Через лето, осенью, когда собрали урожай, свезли и обмолотили снопы и засыпали хлеб в житницы, ушел Яков. Честно ушел, простясь и оставя после себя налаженный порядок в дому. Ушел к Терентию Ртищу, наместнику.
– Воин я! – объяснял Яков старому Кириллу. – Место дают старшого, буду в дружине, там, авось… И парень у меня растет, куды его?
– Христос с тобою, Яша! – отмолвил Кирилл. – Не корю! Мне, видно, уже в монастырь пора, а тебе – гляди сам!
– Тимоху, батюшка, выгнал я, лодырь он, да и на руку нечист.

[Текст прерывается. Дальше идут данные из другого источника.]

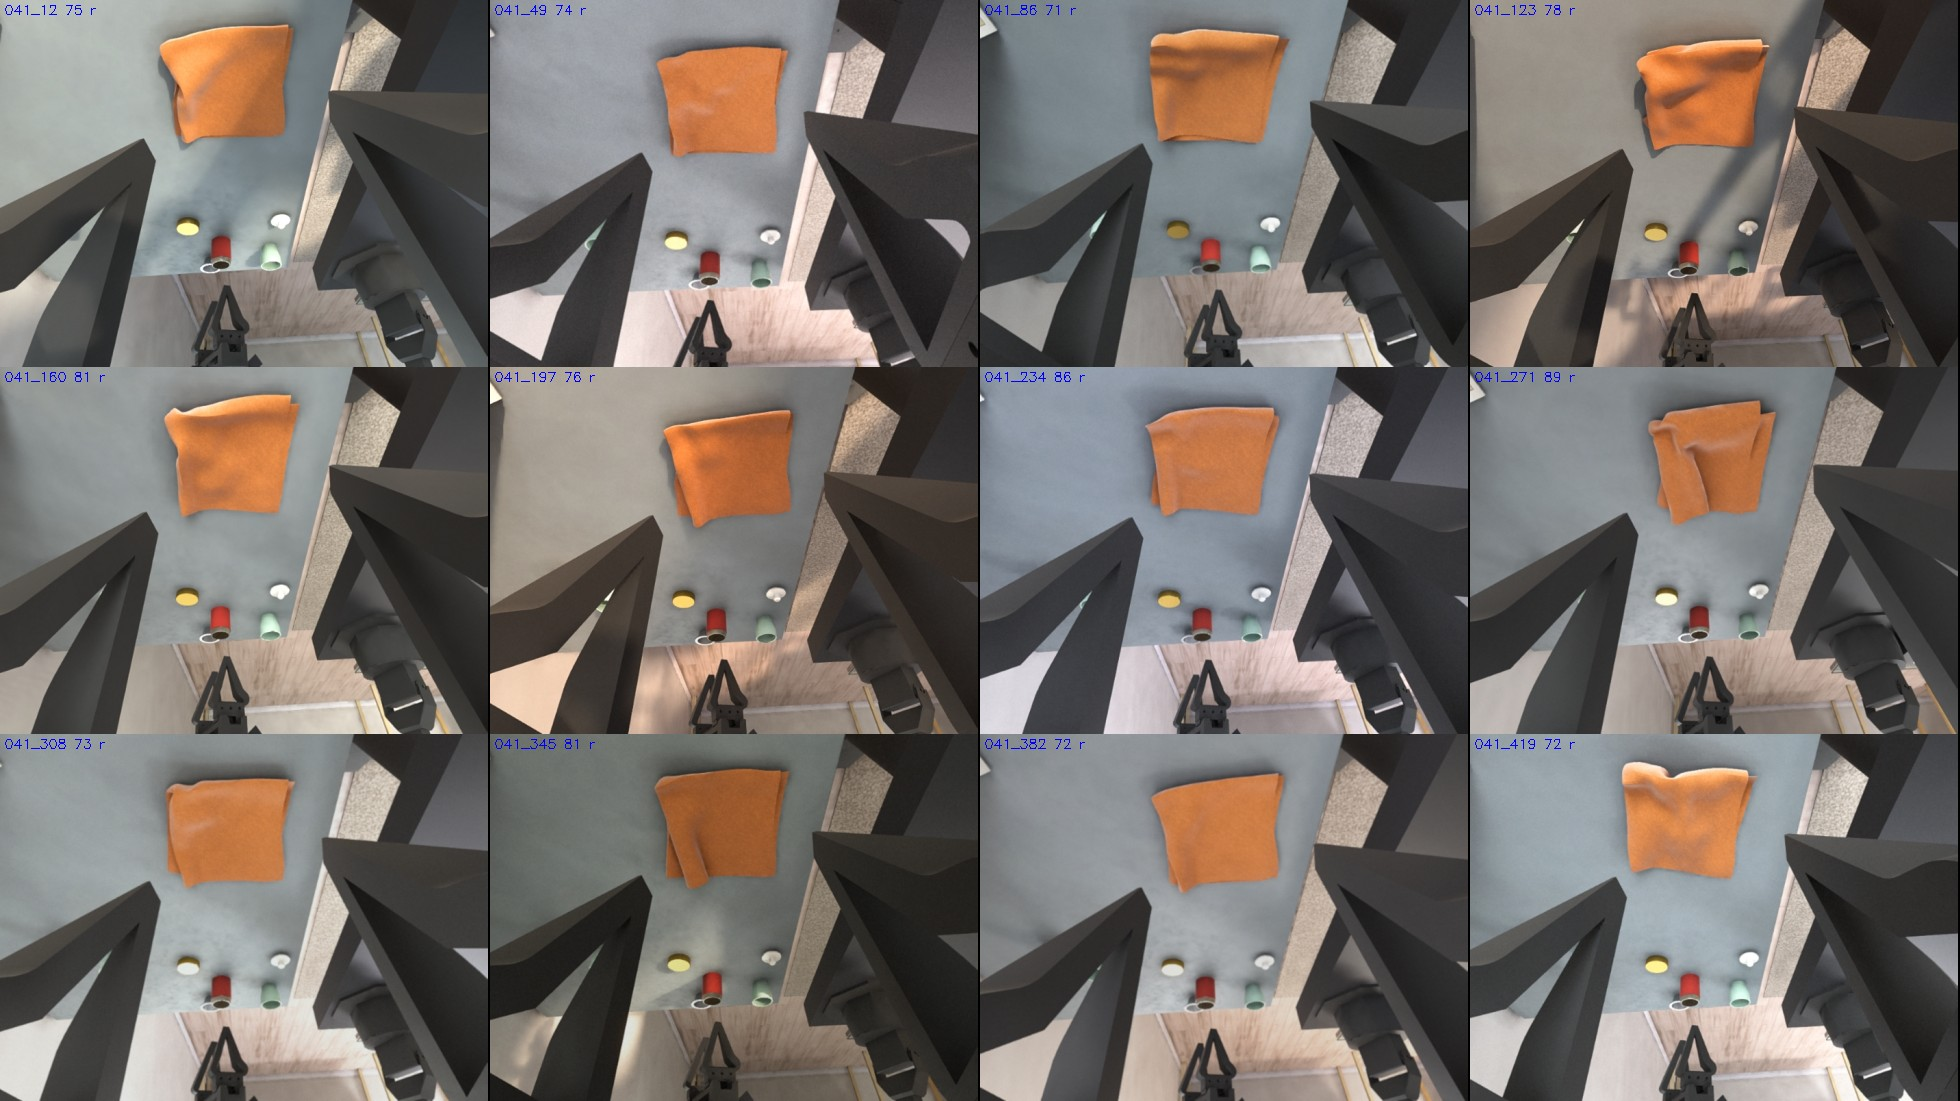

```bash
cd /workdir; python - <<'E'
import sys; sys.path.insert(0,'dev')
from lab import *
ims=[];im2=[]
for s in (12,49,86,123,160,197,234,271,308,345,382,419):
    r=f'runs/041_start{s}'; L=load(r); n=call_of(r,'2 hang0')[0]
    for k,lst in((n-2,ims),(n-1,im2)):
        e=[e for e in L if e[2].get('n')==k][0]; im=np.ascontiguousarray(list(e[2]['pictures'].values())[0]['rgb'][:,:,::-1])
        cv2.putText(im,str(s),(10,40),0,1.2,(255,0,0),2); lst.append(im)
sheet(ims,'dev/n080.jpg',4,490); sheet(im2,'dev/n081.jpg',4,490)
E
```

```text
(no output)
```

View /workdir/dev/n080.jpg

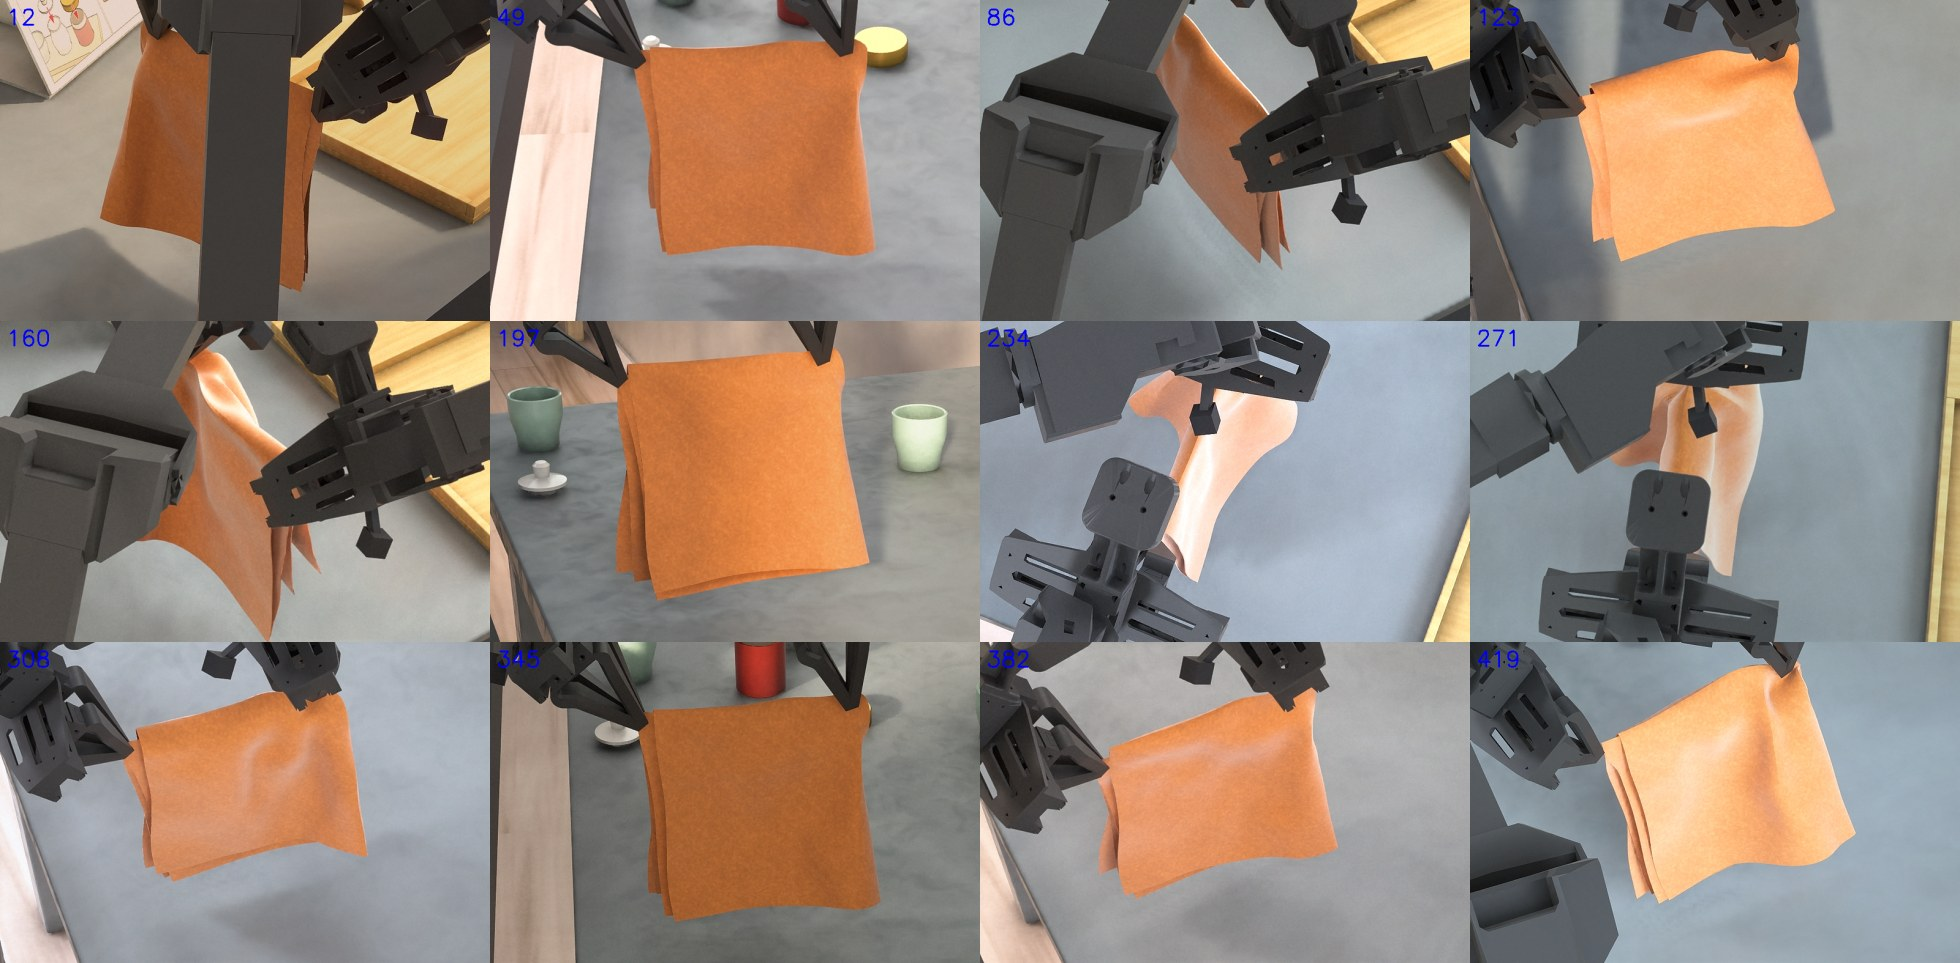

Ты его назад не бери, горя примешь! – напутствовал своего господина Яков. – Даньша, коли не уйдет, будет тебе вместо меня. Да и Стефан ноне уже с понятием. Прости, боярин! – Яков рухнулся в ноги. Кирилл поднял его, поцеловались трижды. По-хорошему, по совести расстались. И все-таки это было бедой. Рушился дом. Вместо прибытков, доходов и кормов оставалось все меньше слуг, наваливало все больше работы на плечи сыновей, и – где там научение книжное! Посев, покос, жнитво, молотьба, навоз, дрова, сено… А выйдут льготные годы? Прибавят сюда дани-выходы, кормы, повозное, та же ордынская дань, мирские тяготы… Каково-то будет Стефану – нравный, гордый! И вовсе сыны ся обратят в крестьян! А случись пора ратная, не иначе идти им простыми кметями, в том же городовом полку радонежском броней – и тех нет у его сыновей!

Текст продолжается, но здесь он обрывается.